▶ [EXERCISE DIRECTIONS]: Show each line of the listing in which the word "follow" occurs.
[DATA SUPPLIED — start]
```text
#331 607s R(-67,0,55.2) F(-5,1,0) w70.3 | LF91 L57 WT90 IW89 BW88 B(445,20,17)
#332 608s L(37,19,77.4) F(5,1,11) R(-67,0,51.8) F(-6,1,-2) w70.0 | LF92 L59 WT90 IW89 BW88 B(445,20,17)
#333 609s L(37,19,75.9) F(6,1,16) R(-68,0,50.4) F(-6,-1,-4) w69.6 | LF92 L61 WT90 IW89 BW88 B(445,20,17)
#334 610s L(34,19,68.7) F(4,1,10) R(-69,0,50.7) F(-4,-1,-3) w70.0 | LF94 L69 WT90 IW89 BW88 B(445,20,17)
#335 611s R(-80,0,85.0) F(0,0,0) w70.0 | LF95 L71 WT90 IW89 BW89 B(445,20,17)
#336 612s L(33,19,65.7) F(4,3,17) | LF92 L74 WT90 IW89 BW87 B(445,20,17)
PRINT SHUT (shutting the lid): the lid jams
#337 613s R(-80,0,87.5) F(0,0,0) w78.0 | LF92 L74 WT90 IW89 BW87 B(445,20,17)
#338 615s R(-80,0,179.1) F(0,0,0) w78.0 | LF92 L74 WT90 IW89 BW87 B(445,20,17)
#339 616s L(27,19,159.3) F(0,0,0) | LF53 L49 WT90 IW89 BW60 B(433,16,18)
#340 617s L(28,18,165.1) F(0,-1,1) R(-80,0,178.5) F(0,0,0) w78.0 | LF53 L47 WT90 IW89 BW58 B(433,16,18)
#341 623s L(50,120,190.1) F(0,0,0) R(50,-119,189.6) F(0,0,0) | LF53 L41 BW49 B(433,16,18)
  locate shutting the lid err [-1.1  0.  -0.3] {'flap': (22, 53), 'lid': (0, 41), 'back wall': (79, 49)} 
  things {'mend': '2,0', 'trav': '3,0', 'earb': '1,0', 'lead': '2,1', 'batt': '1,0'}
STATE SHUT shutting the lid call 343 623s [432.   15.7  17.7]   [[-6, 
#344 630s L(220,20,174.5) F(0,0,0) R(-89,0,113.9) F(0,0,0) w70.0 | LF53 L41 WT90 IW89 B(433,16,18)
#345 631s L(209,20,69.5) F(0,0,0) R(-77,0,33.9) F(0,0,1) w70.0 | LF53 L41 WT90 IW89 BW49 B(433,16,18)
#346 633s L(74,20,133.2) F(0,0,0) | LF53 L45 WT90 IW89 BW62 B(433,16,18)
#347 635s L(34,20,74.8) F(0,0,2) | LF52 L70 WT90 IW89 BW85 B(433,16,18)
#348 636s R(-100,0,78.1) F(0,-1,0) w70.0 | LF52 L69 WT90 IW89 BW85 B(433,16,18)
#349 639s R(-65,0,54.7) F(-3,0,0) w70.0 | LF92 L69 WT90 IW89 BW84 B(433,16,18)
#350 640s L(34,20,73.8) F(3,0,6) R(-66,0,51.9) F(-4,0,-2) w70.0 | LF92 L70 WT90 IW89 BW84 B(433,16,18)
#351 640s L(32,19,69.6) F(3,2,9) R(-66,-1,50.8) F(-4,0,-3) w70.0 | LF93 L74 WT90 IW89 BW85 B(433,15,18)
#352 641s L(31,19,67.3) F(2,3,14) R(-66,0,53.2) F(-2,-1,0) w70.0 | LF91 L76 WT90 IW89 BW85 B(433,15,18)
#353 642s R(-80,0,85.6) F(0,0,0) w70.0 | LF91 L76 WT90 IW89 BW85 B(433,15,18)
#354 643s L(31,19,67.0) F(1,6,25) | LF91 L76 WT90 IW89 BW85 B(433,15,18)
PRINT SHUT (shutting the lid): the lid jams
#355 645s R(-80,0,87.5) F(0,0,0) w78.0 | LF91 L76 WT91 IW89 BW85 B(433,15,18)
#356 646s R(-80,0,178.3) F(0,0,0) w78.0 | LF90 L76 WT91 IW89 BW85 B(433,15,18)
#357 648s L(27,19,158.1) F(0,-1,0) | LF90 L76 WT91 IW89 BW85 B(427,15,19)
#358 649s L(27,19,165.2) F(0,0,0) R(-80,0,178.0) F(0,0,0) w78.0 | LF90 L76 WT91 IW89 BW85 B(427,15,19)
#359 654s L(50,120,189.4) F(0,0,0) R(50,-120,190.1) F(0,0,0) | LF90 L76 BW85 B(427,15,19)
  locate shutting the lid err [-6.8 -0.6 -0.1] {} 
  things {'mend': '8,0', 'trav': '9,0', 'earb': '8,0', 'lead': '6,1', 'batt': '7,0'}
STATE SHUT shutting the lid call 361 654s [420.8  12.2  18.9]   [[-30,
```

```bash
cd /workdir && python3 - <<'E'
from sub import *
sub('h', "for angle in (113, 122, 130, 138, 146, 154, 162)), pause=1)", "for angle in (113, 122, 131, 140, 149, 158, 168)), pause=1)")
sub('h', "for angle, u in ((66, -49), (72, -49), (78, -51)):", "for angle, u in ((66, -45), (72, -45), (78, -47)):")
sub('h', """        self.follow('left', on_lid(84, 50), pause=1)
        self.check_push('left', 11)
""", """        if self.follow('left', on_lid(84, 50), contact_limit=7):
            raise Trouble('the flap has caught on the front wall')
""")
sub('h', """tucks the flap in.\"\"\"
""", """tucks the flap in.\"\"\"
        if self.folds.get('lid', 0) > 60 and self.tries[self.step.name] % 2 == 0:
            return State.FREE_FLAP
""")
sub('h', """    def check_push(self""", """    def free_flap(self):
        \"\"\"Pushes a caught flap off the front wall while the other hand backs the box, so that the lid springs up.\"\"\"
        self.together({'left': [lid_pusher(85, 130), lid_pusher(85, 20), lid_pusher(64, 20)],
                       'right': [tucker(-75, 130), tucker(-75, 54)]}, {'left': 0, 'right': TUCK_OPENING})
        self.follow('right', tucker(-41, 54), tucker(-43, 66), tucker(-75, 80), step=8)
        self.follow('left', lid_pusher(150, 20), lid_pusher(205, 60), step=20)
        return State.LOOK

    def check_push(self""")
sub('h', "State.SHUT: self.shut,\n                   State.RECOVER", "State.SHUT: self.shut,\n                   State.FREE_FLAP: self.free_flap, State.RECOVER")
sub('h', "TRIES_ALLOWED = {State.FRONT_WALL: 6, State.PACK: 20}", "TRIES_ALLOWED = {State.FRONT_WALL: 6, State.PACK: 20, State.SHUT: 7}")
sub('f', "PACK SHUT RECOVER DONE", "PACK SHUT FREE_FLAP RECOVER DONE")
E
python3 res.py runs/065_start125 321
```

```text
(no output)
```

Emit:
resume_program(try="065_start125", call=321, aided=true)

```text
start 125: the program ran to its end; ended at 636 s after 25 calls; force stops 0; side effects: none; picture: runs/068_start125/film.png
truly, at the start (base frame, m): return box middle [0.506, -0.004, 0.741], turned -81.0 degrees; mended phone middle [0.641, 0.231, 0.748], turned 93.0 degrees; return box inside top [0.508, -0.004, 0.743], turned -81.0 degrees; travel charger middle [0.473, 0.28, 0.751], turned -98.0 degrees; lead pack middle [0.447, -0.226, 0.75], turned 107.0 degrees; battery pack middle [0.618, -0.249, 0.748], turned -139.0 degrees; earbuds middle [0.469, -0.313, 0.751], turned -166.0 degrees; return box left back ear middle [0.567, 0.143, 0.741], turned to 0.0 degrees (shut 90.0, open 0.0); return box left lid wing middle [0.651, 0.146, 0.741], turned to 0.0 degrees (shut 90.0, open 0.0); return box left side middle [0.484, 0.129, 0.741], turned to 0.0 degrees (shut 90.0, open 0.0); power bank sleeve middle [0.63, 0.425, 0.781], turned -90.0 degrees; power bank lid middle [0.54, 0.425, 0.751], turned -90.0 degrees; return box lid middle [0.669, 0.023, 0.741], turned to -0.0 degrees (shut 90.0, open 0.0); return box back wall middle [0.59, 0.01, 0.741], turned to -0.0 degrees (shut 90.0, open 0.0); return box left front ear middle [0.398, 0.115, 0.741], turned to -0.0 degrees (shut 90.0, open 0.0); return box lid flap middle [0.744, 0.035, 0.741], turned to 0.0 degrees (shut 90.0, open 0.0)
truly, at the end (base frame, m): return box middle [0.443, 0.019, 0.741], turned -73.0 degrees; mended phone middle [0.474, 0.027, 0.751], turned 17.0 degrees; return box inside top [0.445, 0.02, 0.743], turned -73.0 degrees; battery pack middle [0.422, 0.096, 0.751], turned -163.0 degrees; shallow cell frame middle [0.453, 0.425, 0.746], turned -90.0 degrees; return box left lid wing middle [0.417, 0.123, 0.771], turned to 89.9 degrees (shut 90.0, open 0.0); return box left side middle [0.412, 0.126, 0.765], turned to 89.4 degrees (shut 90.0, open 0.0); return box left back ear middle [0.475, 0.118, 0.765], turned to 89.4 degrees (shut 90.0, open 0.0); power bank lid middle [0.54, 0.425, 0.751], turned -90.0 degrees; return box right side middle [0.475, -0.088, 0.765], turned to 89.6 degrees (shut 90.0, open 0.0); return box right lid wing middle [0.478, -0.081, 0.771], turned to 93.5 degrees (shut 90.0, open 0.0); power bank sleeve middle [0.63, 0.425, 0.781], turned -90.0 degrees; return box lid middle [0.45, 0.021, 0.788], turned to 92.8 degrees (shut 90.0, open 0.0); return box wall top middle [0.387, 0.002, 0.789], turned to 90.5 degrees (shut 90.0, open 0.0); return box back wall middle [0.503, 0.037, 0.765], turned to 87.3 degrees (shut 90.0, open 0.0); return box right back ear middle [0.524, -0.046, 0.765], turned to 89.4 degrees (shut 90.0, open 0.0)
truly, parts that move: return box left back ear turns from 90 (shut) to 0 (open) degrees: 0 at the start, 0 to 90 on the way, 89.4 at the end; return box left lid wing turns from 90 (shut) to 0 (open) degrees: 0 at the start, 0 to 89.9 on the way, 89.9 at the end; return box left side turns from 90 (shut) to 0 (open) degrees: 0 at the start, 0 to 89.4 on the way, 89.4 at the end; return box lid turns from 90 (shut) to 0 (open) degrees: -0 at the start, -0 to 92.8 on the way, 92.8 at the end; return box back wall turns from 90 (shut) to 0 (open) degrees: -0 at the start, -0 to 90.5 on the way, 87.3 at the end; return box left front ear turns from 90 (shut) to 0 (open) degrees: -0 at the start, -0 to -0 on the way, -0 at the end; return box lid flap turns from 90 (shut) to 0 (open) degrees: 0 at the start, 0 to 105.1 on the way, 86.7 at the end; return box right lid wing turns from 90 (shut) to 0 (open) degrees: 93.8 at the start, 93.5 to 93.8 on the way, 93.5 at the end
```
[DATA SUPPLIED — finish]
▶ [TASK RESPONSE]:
sub('h', """        self.follow('left', on_lid(84, 50), pause=1)
""", """        if self.follow('left', on_lid(84, 50), contact_limit=7):
        self.follow('right', tucker(-41, 54), tucker(-43, 66), tucker(-75, 80), step=8)
        self.follow('left', lid_pusher(150, 20), lid_pusher(205, 60), step=20)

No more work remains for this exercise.